Investors would obviously look to short Spanish government bonds. However, this may become risky, as yields move higher for a few reasons. First of all, the European Central Bank can still buy bonds in the open market through its Securities Market Program (SMP). Analysts think that if yields were to reach 7% on the 10-year bond, the ECB would be forced to act to drive yields lower. With yields only 35 basis points away from this level, there isn't a large potential gain to be had should the ECB act. Thus, shorting bonds may be risky from a risk/reward perspective. Shorting bonds may also be risky because of the looming bailout of the banks and the subordination risks of the sovereign debt. Investors who wish to short bonds would be wise to check which laws the bonds were written for; Greece, UK and other foreign-law bonds may end up senior to domestically issued debt. Investors seeking other ideas to capitalize on Spain's deteriorating conditions do not have to look any further than the euro. Trading the EUR/USD via the spot markets or through ETFs,such as the CurrencyShares Euro Trust
FXE
, seems like the most obvious derivative play, as weakness in the Iberian peninsula would weaken the currency. Traders should look to short the EUR/USD cross on breaks back into the 1.2540/50 region and target 1.2490 on the downside, for a quick 60 pips gain. Remember to keep stops tight though, as any headline out of Europe could send the pair sharply higher. Another derivative play on Spain is Italy, and traders looking to capitalize on weakness in Spain may consider shorting the iShares MSCI Italy Index
EWI
. Italian banks will suffer as contagion fears reign, so shorting Italian stocks may prove profitable for traders. Italian stocks have been hurt in the recent market swoon. However, if traders see contagion spreading to Italy from Spain, it could very well get much uglier. For those not wanting to take the risk out of shorting, another play would be to simply buy the VIX through the VXX ETF
VXX
, which tracks the short-term VIX futures.
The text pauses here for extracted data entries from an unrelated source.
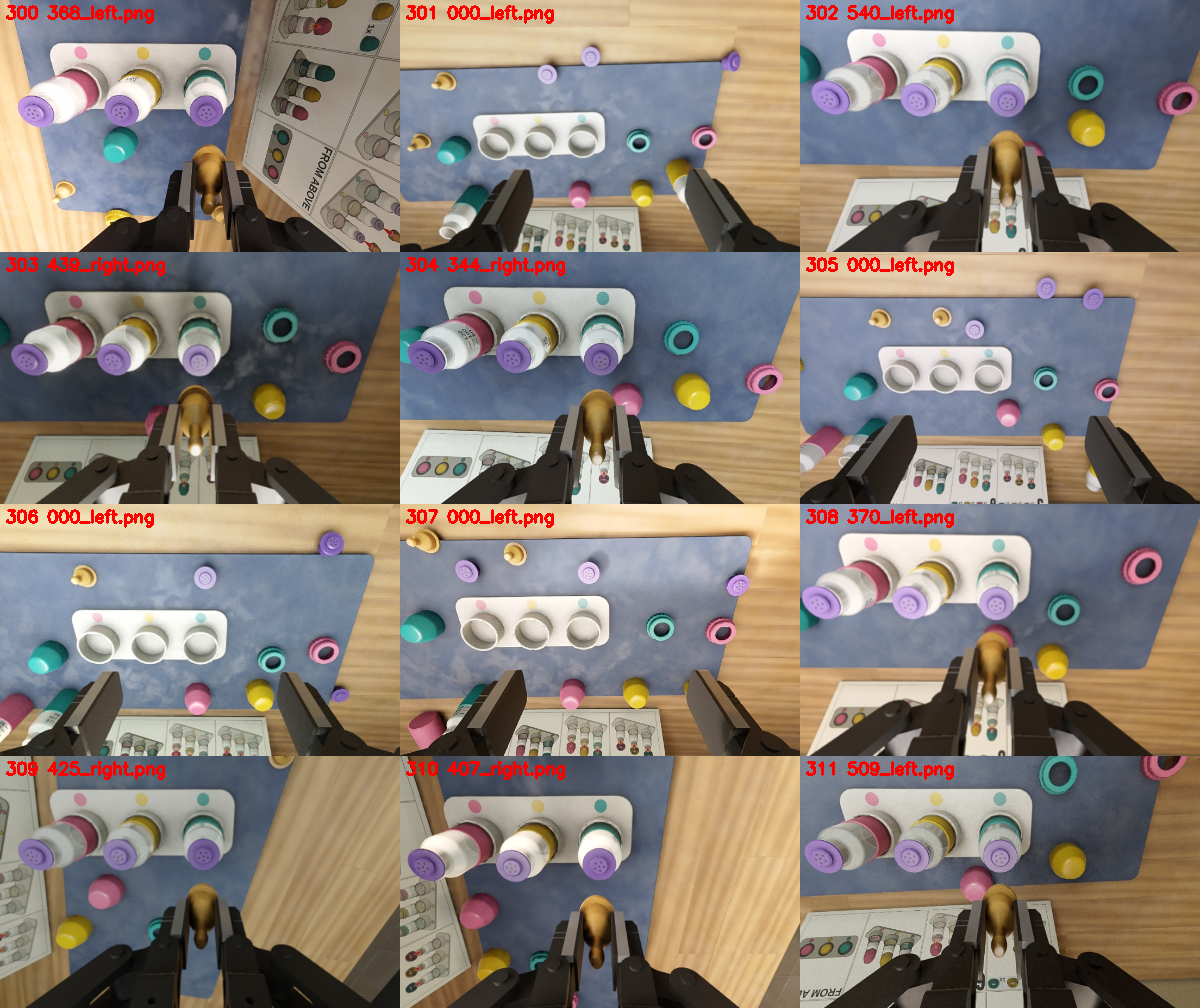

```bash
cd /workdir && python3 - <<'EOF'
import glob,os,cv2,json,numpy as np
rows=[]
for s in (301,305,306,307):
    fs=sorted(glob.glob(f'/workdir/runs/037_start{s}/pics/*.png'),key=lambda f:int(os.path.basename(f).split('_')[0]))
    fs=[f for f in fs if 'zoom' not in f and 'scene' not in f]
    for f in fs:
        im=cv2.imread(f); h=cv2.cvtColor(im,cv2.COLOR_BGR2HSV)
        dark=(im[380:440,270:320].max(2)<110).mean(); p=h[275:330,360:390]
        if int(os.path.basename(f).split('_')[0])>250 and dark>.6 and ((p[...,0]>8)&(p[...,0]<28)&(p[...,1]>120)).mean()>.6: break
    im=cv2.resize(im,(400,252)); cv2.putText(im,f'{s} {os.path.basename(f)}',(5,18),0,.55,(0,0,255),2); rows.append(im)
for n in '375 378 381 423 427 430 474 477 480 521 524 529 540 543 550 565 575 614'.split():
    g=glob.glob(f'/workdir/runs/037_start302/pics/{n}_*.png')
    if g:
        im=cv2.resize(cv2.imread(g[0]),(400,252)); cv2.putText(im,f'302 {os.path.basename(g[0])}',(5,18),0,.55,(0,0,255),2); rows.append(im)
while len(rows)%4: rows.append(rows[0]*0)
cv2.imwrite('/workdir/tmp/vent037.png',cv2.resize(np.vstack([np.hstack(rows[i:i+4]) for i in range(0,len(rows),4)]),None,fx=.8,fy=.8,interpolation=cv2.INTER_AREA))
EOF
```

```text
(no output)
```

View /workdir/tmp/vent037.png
In the last few summer market corrections, the VIX has surged above 39, so it is reasonable to think that if the financial conditions worsen, the VIX will rise. Currently, the VIX is trading near 22, so this represents nearly 100% upside. Investors may be able to get in front of the next wave of negative news by taking advantage of some of the ideas listed above. With the Greek election this weekend and further uncertainty surrounding Spain, there is sure to be volatility for traders coming in the next several trading days. Good luck and good trading.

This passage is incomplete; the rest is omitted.